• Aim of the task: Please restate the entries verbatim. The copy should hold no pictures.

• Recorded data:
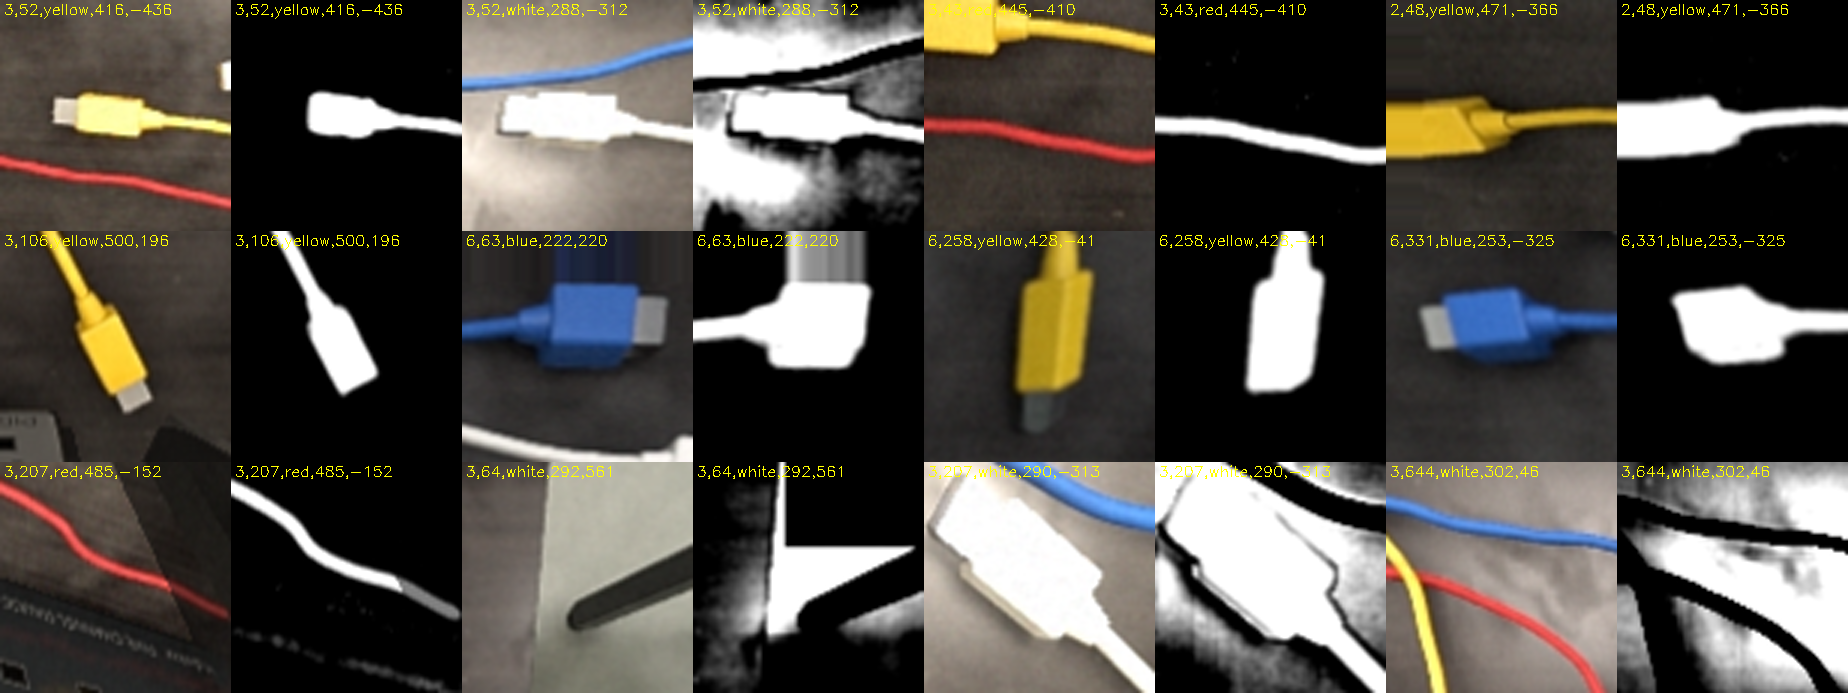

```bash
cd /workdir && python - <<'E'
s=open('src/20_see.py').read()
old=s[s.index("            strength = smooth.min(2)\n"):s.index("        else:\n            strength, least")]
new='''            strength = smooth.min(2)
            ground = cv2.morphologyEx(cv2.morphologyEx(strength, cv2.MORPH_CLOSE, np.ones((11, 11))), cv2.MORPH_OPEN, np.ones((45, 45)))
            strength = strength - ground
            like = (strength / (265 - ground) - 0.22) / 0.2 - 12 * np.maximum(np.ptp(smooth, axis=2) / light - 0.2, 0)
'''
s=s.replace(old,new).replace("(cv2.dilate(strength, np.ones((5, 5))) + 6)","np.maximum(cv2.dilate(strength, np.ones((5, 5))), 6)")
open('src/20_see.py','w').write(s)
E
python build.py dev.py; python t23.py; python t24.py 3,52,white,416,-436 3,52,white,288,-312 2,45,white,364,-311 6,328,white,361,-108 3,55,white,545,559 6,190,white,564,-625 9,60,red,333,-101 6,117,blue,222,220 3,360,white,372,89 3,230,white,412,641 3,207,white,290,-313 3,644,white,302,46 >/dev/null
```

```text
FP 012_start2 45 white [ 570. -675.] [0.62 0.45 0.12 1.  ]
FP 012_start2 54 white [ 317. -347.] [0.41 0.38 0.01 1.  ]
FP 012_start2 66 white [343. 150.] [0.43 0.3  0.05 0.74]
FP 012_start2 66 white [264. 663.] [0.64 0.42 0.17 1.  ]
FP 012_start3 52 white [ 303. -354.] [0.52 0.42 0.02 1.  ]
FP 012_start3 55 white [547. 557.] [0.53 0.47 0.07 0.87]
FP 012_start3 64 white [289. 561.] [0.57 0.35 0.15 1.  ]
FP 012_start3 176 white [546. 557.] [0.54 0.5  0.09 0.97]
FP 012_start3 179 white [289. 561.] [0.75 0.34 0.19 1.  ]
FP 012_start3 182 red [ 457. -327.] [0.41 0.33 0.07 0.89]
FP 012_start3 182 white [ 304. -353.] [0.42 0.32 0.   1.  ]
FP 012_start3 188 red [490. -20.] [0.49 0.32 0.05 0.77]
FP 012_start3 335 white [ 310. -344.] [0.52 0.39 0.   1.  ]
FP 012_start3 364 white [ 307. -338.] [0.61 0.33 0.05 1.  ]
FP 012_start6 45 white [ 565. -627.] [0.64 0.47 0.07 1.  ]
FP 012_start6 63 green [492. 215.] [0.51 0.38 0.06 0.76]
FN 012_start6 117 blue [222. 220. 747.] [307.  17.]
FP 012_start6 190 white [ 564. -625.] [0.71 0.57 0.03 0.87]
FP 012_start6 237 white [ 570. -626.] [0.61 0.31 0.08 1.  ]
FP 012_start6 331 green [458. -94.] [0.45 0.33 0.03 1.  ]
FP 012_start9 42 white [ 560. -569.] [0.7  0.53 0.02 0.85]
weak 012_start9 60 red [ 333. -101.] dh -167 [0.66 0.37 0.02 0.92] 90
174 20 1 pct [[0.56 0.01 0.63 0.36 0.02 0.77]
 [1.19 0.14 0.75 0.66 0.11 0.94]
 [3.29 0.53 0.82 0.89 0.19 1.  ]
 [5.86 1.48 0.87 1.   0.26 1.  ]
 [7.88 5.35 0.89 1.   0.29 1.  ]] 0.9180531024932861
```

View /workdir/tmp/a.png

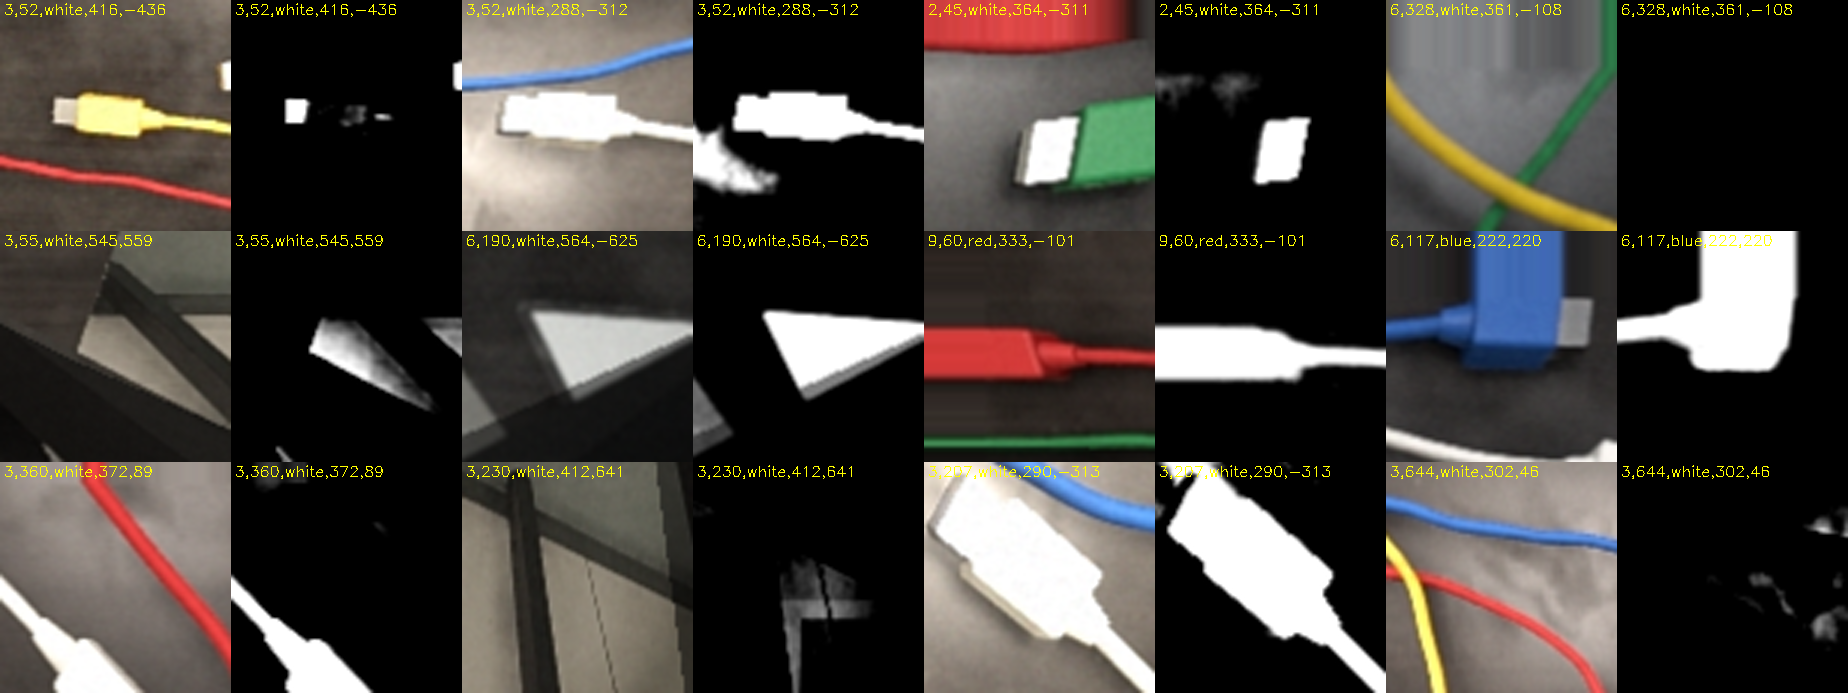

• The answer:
```bash
cd /workdir && python - <<'E'
s=open('src/20_see.py').read()
old=s[s.index("            strength = smooth.min(2)\n"):s.index("        else:\n            strength, least")]
new='''            strength = smooth.min(2)
            ground = cv2.morphologyEx(cv2.morphologyEx(strength, cv2.MORPH_CLOSE, np.ones((11, 11))), cv2.MORPH_OPEN, np.ones((45, 45)))
            strength = strength - ground
            like = (strength / (265 - ground) - 0.22) / 0.2 - 12 * np.maximum(np.ptp(smooth, axis=2) / light - 0.2, 0)
'''
s=s.replace(old,new).replace("(cv2.dilate(strength, np.ones((5, 5))) + 6)","np.maximum(cv2.dilate(strength, np.ones((5, 5))), 6)")
open('src/20_see.py','w').write(s)
E
python build.py dev.py; python t23.py; python t24.py 3,52,white,416,-436 3,52,white,288,-312 2,45,white,364,-311 6,328,white,361,-108 3,55,white,545,559 6,190,white,564,-625 9,60,red,333,-101 6,117,blue,222,220 3,360,white,372,89 3,230,white,412,641 3,207,white,290,-313 3,644,white,302,46 >/dev/null
```

```text
FP 012_start2 45 white [ 570. -675.] [0.62 0.45 0.12 1.  ]
FP 012_start2 54 white [ 317. -347.] [0.41 0.38 0.01 1.  ]
FP 012_start2 66 white [343. 150.] [0.43 0.3  0.05 0.74]
FP 012_start2 66 white [264. 663.] [0.64 0.42 0.17 1.  ]
FP 012_start3 52 white [ 303. -354.] [0.52 0.42 0.02 1.  ]
FP 012_start3 55 white [547. 557.] [0.53 0.47 0.07 0.87]
FP 012_start3 64 white [289. 561.] [0.57 0.35 0.15 1.  ]
FP 012_start3 176 white [546. 557.] [0.54 0.5  0.09 0.97]
FP 012_start3 179 white [289. 561.] [0.75 0.34 0.19 1.  ]
FP 012_start3 182 red [ 457. -327.] [0.41 0.33 0.07 0.89]
FP 012_start3 182 white [ 304. -353.] [0.42 0.32 0.   1.  ]
FP 012_start3 188 red [490. -20.] [0.49 0.32 0.05 0.77]
FP 012_start3 335 white [ 310. -344.] [0.52 0.39 0.   1.  ]
FP 012_start3 364 white [ 307. -338.] [0.61 0.33 0.05 1.  ]
FP 012_start6 45 white [ 565. -627.] [0.64 0.47 0.07 1.  ]
FP 012_start6 63 green [492. 215.] [0.51 0.38 0.06 0.76]
FN 012_start6 117 blue [222. 220. 747.] [307.  17.]
FP 012_start6 190 white [ 564. -625.] [0.71 0.57 0.03 0.87]
FP 012_start6 237 white [ 570. -626.] [0.61 0.31 0.08 1.  ]
FP 012_start6 331 green [458. -94.] [0.45 0.33 0.03 1.  ]
FP 012_start9 42 white [ 560. -569.] [0.7  0.53 0.02 0.85]
weak 012_start9 60 red [ 333. -101.] dh -167 [0.66 0.37 0.02 0.92] 90
174 20 1 pct [[0.56 0.01 0.63 0.36 0.02 0.77]
 [1.19 0.14 0.75 0.66 0.11 0.94]
 [3.29 0.53 0.82 0.89 0.19 1.  ]
 [5.86 1.48 0.87 1.   0.26 1.  ]
 [7.88 5.35 0.89 1.   0.29 1.  ]] 0.9180531024932861
```

View /workdir/tmp/a.png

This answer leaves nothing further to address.